Kenneth Culver Johnson was born in 1942 in Arkansas (Pine Bluff (Jefferson County)) to Kenneth Culver Johnson Sr. and Helene Maye Brown Johnson. Mr. Johnson is a graduate from Carnegie Institute of Technology. He wears many hats: director, producer, author, teacher and screenwriter. Mr. Johnson’s first important work was An Evening of Edgar Allan Poe in 1972. Soon after, he wrote, produced, and/or directed one of the most popular TV series of the seventies, The Six Million Dollar Man (1973-1978), based on the novel Cyborg by Martin Caidin, The Bionic Woman (1976-1978) and The Incredible Hulk (1977-1982). Before his aforementioned popular shows of the seventies, Kenneth Johnson was successful in NY and in the East Coast as a director/producer. In 1966, he was part of The Mike Douglas Show in Philadelphia, Pennsylvania, as a producer, and he directed most of the film work for the show. When he was only 24 in 1967, he took Roger Ailes’ position as executive producer of the show.

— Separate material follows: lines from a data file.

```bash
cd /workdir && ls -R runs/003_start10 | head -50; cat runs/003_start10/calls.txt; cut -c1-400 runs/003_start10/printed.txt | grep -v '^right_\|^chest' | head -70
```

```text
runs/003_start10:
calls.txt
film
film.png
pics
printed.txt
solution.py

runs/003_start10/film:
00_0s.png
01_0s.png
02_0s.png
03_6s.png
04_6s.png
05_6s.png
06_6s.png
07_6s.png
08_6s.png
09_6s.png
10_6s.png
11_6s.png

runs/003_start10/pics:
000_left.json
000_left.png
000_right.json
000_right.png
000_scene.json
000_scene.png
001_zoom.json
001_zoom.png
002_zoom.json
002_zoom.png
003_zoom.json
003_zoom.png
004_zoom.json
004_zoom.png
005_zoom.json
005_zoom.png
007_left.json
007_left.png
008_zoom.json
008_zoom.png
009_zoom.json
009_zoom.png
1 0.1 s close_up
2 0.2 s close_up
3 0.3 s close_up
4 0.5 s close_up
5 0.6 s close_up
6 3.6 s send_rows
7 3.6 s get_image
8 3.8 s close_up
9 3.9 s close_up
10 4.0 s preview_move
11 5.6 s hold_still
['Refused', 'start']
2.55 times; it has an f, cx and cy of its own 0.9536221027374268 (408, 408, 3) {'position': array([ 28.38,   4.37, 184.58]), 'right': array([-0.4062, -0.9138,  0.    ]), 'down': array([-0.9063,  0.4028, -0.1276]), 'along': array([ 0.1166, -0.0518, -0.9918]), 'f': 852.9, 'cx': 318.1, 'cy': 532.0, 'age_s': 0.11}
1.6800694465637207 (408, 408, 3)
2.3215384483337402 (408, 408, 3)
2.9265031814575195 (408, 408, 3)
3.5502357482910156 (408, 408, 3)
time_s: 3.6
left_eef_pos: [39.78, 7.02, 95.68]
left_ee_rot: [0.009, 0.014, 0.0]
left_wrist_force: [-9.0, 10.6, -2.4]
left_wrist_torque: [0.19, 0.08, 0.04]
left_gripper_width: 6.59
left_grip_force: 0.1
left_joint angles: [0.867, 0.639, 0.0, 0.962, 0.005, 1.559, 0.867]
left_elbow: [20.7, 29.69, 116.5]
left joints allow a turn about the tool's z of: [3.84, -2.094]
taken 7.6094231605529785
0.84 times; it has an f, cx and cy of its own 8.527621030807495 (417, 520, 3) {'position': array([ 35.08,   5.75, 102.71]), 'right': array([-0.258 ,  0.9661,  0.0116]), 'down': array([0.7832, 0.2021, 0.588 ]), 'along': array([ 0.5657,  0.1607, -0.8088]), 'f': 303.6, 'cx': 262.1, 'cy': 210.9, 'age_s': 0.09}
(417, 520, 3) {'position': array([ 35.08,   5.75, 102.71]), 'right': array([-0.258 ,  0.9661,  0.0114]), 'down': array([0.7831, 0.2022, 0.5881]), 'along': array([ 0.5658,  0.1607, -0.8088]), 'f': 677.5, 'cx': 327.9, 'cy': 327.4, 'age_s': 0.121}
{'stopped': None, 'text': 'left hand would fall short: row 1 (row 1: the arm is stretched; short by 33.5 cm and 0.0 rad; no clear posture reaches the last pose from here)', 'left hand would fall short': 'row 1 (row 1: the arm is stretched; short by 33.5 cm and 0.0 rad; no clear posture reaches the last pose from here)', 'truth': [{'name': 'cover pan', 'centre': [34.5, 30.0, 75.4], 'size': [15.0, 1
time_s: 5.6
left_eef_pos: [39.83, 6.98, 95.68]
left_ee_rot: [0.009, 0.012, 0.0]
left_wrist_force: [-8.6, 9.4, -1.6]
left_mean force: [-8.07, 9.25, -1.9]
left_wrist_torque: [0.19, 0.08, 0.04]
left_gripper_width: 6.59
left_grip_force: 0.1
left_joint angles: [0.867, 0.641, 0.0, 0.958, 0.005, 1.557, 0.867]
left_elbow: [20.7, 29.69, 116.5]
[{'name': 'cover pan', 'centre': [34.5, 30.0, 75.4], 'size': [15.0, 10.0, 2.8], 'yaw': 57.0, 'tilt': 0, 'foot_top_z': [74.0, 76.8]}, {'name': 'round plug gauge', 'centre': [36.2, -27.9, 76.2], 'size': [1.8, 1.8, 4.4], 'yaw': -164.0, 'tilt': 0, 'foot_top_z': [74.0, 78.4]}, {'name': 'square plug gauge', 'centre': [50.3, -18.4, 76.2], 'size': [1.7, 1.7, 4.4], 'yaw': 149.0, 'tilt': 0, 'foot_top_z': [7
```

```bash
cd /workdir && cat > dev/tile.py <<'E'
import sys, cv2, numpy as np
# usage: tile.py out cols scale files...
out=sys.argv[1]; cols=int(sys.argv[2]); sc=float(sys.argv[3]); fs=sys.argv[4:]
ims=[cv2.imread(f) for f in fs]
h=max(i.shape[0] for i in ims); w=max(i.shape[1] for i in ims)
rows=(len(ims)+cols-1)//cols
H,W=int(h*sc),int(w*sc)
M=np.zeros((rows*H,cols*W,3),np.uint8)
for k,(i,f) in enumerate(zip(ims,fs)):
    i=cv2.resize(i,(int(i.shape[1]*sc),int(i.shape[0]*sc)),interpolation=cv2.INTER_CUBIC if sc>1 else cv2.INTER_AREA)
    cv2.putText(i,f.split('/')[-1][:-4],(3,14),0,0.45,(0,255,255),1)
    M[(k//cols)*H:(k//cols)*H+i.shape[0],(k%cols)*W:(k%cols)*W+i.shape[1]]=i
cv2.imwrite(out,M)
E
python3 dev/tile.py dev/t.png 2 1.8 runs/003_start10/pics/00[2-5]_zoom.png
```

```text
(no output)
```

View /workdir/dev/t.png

It is important to consider how The Bionic Woman was ground-breaking in the seventies. Jaime Sommers, who represented the bionic woman, was strong and feminine; in other words, she was not androgynous. Sommers was also astute, forthright, self-defined and intrepid. She carried herself with class and finesse without being ostentatious. Her beliefs and actions profoundly shook the status quo regarding how women were portrayed on TV. Kenneth Johnson provided to international viewers a broader definition of what a woman could be on television.
Jaime Sommers was the high school sweetheart of Colonel and astronaut Steve Austin, the bionic man. After a skydiving accident and restructuring surgery paid by the American government, she became a top-secret agent for the Office of Scientific investigations (OSI). She could run faster than 60 mph, it is even reported that her speech reached 100 mph. She possessed the ability to bend massive steel bars, jump from really high heights, and hear sounds from a long distance. A bionic dog called Maximillion was also created, and could run at speeds of up to 90 mph. Max cared about saving lives as much as the other bionics, Steve Austin and Jaime Sommers. Emmy Award winner Lindsay Wagner portrayed Jaime Sommers.
Sommers, the most famous female secret agent, undertook many missions where she did such undercover work as a police officer, a chanteuse, a nun, a professional wrestler, and so on to fight spies, aliens, crazy scientists, etc. Sommers was not the only powerful woman in the show; it happened from time to time that she had to fight Fembots, which were female robots who had superpowers similar to the bionics.
The name "Jaime" was mainly a male name (a derivative of "James") before the television series began. It is certainly not a coincidence that in 1976 the name Jaime became one of the 100 most popular names of the year in the U.S. The female name Jamie (a variant spelling) also became highly popular at the time. So, it was a cultural phenomenon.